/ 17 October 2011

Retrenchment benefits increase

Those facing retrenchment or retirement can look forward to better tax breaks from this year.

Those facing retrenchment or retirement can look forward to better tax breaks from this year, with retrenchment or retirement tax-free payments increasing from R30 000 in a lifetime to R315 000, effective from the 2012 tax year.

This is according the Ron Warren, executive chairperson of payroll software company NuQ, who says that prior to March 2011, if an employee was retrenched or put on retirement, the extra payments made to the employee because of the retirement or retrenchment were tax-free up to a specified limit of R30 000. Anything in excess of this limit was taxed at the employee’s average rate of tax for that year.

It was only the additional payments due to such an employee that were tax-free, and not the normal salary and leave pay due to the employee up to the date of retirement/retrenchment.

“Such additional payments were tax-free up to an aggregate amount of R30 000,” Warren explains. “That was a lifetime aggregate, so that if an employee was retrenched twice and used up R20 000 on the first retrenchment, he or she would only be entitled to R10 000 tax-free on the second retrenchment or, if he was retrenched once only, on retirement.”

From March 2011, such payments are treated in the same way as payments from a pension or retirement fund on death or retirement.
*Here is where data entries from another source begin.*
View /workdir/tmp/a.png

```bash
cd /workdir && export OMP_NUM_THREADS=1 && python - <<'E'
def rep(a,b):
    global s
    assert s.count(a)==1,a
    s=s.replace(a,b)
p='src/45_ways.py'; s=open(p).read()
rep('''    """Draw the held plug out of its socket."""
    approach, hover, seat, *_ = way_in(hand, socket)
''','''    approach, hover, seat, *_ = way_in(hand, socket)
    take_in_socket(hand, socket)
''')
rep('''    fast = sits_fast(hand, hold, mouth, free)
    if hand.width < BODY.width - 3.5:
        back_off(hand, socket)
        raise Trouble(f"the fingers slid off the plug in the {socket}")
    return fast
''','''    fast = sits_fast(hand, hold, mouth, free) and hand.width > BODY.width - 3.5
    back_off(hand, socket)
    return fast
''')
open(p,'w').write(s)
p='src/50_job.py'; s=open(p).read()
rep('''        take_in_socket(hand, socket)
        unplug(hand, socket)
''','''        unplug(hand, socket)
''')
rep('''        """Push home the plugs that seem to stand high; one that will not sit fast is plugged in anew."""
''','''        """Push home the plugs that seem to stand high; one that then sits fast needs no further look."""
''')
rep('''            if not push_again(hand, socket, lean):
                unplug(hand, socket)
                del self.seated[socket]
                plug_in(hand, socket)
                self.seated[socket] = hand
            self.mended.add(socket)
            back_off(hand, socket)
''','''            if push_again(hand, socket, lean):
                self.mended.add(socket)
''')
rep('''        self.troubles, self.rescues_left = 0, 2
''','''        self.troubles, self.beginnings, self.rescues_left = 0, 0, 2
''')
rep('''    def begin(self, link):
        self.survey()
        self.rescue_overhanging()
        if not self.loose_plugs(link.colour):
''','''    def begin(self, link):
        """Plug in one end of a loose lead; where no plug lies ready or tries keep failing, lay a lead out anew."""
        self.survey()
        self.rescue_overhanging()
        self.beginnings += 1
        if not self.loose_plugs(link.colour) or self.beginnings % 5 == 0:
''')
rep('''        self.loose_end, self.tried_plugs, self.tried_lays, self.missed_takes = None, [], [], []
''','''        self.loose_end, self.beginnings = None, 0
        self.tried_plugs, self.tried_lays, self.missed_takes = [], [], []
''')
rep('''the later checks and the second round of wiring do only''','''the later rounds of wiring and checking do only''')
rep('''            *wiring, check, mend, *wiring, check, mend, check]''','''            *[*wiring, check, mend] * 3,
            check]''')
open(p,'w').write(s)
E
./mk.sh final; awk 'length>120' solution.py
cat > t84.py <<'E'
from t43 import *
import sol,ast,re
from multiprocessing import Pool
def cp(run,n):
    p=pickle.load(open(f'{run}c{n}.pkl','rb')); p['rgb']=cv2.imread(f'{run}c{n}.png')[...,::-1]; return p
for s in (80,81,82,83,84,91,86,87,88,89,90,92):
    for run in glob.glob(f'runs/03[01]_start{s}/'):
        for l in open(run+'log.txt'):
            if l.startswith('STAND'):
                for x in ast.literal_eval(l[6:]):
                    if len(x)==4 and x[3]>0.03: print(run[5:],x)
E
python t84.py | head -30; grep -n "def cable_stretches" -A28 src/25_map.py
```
Warren says that this means that such payments are tax-free up to an aggregate amount of R315 000.

“In other words, all retrenchment payments, plus retirement payments, plus lump sum payments from a pension or retirement fund on retirement or death are tax-free until the combined total of such payments reaches R315 000,” he adds. “Once this limit is reached, all future payments are taxed in accordance with the rates applicable to lump sum payments from a pension or retirement fund on retirement or death. These tax rates are much more favourable than normal income tax rates.”